UC Berkeley

1. Movements of either the contralateral or ipsilateral arm produce changes in neural activity insensorimotor cortex as well as subcortical structures. To better understand what information is encoded by the ipsilateral arm, and if this information could be used in more applied settings (i.e., deep brain stimulation), we conducted two experiments utilizing patients who have intracranial recordings for clinical purposes. In the first study we examined patients with intracranial grids implanted in either the left or the right hemisphere. Implementing a crossvalidated kinematic encoding model, we found stronger bilateral encoding in the left hemisphere, an effect that was present during preparation and was amplified during execution. Consistent with this asymmetry, we also observed better across-arm generalization in the left hemisphere.

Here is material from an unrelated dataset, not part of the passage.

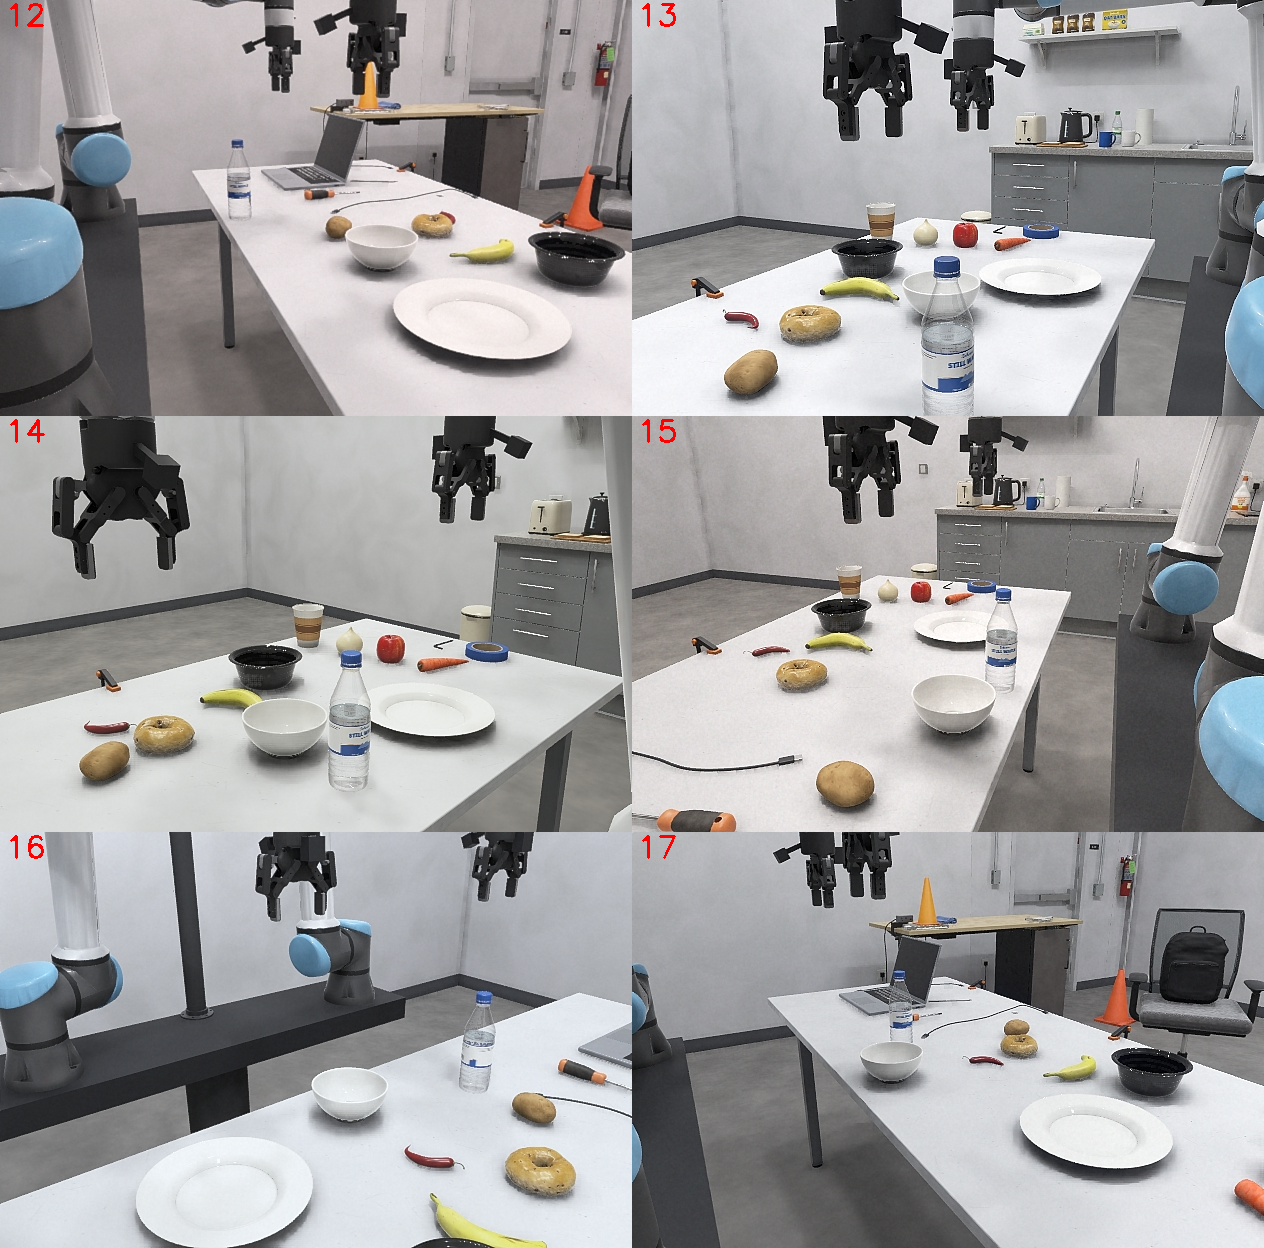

The more extensive bilateral encoding in the left hemisphere adds a new perspective to the pervasive neuropsychological finding that the left hemisphere plays a dominant role in praxis. In the second study we examined neural recordings from patients with a deep brain stimulation lead targeting the subthalamic nucleus as well as a cortical strip while they made repetitive hand movements. We fit the continuous EMG to the neural activity using a cross-validated encoding model and found that electrodes in the subthalamic region encode both hands equally well whereas in the sensorimotor cortex we found a strong contralateral bias. In addition, we found that electrodes in the subthalamic region generalize across arms better than the sensorimotor cortex and appear to be more sensitive to context (i.e., whether the other arm is engaged in the task or not). 2. Non-invasive brain stimulation (NIBS) can safely manipulate neural excitability in the human brain, providing neuroscientists with a powerful tool to advance our understanding of brain function and clinicians with novel interventions in the treatment of neurological and psychiatric disorders. We have developed a new NIBS system, kilohertz transcranial magnetic perturbation (kTMP), which can produce subthreshold modulations of neural activity with a cortical E-field of up to 7.6 V/m at 5 kHz. In two experiments we show that kTMP can modulate cortical excitability both with non-modulated waveforms at kilohertz frequencies and with amplitude modulated frequencies which are physiologically relevant for endogenous frequencies.